Azerbaijani pilot and aviation executive

Jahangir Jalal oghlu Asgarov (Cahangir Cəlal oğlu Əsgərov; born 11 July 1950) is an Azerbaijani pilot and aviation executive who headed the Azerbaijan Airlines from 1996 to 2023.

== Biography ==
Jahangir Asgarov was born on 11 July 1950, in Baku, Azerbaijan, into a family of civil servants. He began his professional career in 1970 at the Baku United Aviation Group of the Azerbaijan Civil Aviation Administration. After graduating from the Kremenchuk Civil Aviation Flight School in 1972 with a specialty in piloting, he was sent to the Cherkasy United Aviation Group of the Ukrainian Civil Aviation Administration as a co-pilot of the An-2 aircraft. In the same year, he was transferred to the Zabrat United Flight Group of the Azerbaijan Civil Aviation Administration, where he served as the commander of the aviation squadron and deputy commander of the flight group until 1977. From 1978 to 1980, he served as the commander of the Yevlakh United Aviation Group and the head of the airport of the Azerbaijan Civil Aviation Administration.

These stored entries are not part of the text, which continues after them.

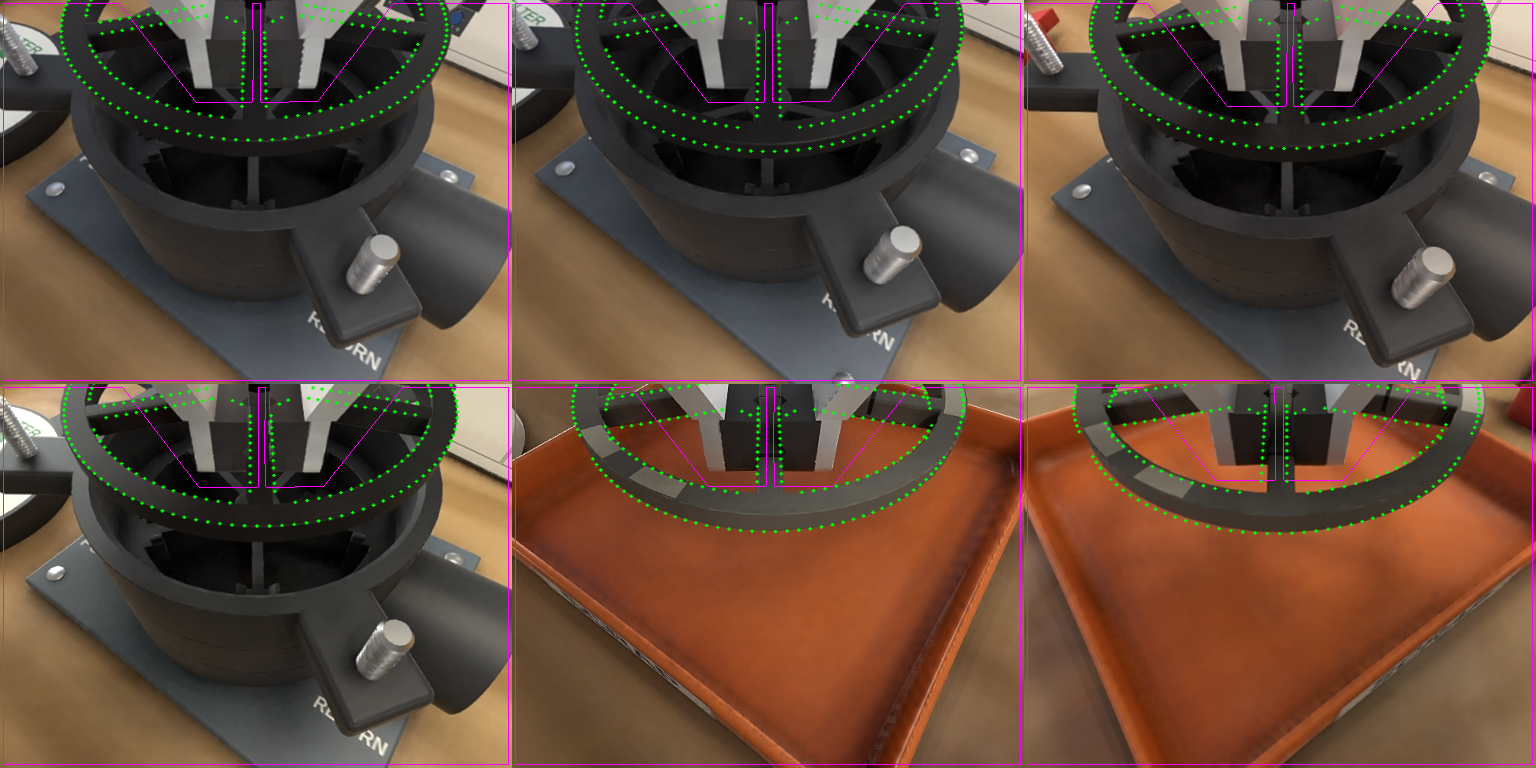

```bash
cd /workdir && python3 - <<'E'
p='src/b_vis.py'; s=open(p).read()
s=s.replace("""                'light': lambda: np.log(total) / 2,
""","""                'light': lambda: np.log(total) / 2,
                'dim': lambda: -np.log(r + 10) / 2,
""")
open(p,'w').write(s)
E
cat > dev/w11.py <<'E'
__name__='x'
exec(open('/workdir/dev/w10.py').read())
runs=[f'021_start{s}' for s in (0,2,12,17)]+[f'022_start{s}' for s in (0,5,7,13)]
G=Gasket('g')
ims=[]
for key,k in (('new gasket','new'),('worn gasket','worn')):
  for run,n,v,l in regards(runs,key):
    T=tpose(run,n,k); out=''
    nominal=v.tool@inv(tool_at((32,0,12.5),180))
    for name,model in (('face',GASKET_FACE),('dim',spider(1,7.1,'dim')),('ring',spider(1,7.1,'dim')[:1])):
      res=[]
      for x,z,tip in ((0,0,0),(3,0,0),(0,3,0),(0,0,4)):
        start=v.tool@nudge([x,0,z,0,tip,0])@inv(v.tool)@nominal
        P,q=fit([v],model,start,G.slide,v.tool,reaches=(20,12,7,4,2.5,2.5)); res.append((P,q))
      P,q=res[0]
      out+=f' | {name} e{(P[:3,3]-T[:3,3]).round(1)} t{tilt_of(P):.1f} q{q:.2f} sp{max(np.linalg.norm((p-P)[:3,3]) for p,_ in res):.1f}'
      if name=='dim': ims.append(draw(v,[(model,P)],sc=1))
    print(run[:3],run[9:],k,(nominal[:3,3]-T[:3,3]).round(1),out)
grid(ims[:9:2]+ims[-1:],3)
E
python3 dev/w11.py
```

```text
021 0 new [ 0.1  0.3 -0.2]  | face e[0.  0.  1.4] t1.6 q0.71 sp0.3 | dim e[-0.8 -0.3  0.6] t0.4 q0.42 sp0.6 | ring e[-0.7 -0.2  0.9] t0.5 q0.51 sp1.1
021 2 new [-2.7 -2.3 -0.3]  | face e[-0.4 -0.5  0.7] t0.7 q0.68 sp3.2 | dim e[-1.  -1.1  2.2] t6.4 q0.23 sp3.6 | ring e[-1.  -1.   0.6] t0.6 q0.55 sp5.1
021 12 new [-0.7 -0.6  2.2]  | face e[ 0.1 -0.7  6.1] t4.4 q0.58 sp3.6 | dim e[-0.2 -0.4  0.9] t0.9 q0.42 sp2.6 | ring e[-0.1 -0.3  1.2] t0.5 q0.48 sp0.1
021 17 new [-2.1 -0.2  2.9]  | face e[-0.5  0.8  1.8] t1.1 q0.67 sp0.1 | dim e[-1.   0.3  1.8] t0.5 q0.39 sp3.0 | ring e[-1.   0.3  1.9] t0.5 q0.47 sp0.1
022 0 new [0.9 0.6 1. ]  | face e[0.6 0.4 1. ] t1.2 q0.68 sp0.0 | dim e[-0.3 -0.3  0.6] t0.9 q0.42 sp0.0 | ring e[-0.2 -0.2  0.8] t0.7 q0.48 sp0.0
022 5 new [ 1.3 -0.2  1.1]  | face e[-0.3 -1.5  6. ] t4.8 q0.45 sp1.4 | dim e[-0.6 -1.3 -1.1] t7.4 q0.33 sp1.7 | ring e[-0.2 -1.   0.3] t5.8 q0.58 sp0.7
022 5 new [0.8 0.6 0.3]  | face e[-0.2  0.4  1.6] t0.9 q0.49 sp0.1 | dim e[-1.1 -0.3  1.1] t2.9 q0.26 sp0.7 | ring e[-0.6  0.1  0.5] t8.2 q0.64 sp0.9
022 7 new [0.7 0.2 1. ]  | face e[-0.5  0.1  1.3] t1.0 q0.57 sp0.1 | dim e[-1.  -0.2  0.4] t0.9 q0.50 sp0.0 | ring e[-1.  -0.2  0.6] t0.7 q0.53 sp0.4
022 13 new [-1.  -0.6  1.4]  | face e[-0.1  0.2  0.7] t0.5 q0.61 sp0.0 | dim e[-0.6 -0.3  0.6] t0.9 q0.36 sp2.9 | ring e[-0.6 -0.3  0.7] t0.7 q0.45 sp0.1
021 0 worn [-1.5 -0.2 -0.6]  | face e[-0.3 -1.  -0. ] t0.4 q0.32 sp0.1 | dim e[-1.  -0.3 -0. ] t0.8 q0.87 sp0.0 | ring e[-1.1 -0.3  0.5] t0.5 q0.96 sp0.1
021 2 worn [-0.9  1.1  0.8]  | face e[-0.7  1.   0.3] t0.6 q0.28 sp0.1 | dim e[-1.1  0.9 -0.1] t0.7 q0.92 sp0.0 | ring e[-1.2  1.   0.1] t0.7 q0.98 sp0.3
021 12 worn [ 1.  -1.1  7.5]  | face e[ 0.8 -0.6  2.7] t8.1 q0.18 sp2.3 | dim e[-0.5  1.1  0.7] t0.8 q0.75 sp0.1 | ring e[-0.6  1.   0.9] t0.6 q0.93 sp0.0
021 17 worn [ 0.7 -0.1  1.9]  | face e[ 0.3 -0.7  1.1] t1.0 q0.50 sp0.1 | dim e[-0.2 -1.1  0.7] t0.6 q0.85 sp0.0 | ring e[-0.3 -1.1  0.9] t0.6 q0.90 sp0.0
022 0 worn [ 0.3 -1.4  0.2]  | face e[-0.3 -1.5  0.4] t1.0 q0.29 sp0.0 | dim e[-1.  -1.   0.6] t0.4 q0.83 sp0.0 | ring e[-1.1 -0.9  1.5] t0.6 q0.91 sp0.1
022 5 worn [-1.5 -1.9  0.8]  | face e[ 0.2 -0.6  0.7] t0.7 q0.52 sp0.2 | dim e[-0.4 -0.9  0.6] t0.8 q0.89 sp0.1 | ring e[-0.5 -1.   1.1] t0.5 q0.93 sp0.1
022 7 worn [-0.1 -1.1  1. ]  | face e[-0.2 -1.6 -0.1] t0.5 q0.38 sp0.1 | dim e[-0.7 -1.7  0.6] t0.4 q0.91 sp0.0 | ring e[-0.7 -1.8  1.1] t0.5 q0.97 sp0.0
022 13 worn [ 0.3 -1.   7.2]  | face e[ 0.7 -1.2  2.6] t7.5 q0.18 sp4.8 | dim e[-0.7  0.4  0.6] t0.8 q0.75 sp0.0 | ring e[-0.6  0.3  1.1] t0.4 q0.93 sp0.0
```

In 1980, Asgarov graduated from the USSR Civil Aviation Academy named after Lenin, with a degree in engineering-pilot. Between 1980 and 1981, he worked as an instructor-pilot of the An-2 aircraft in the training group of the Azerbaijan Civil Aviation Administration. From 1981 to 1984, he performed flights as a co-pilot of the Tupolev Tu-134 in the Baku United Aviation Group. He served as the captain of the Tu-134 aircraft, deputy commander of the aviation squadron from 1984 to 1988, and was appointed the squadron commander for these aircraft types in 1988.

From 1991 to 1993, Asgarov was the president of the Azerbaijan Flight Crew Association Trade Union, and later, the chairman of the Trade Union of Azerbaijan Aviation.

From 1993 to 1996, he worked as the chief representative of the Azerbaijan Airlines State Concern in Turkey. On July 15, 1996, he was appointed as the General Director of the Azerbaijan Airlines State Concern. On 1 May 2008, he was appointed the President of the Azerbaijan Airlines Closed Joint-Stock Company. On 1 September 2023, by the decree of President of Azerbaijan, he was relieved of his duties as president of the company. He was succeeded by Samir Rzayev.

In 2004, Asgarov defended his candidate dissertation and became a candidate of technical sciences. He is a full member of the International Engineering Academy. He also served as the head of the Department of Air Transport Production at the National Aviation Academy. In 2024, he was dismissed from his position.

== Honours ==
Jahangir Asgarov received several awards and honours from Azerbaijan and foreign countries:

- Merited Pilot of Azerbaijan (31 May 2011, Azerbaijan)
- Sharaf Order (11 July 2020, Azerbaijan)
- Shohrat Order (10 July 2010, Azerbaijan)
- Order of Friendship (24 December 2007, Russia)
- Order of Prince Yaroslav the Wise, 5th class (20 November 2004, Ukraine)
- Order of Honor (13 November 2013, Georgia)
- Medal For Merits in the Field of Civil Aviation (10 May 2018, Azerbaijan)
- Jubilee Medal 75 Years (1938–2013) of Civil Aviation of Azerbaijan (2 June 2014, Azerbaijan)
- Gold Medal of the Azerbaijan Engineering Academy (3 July 2015)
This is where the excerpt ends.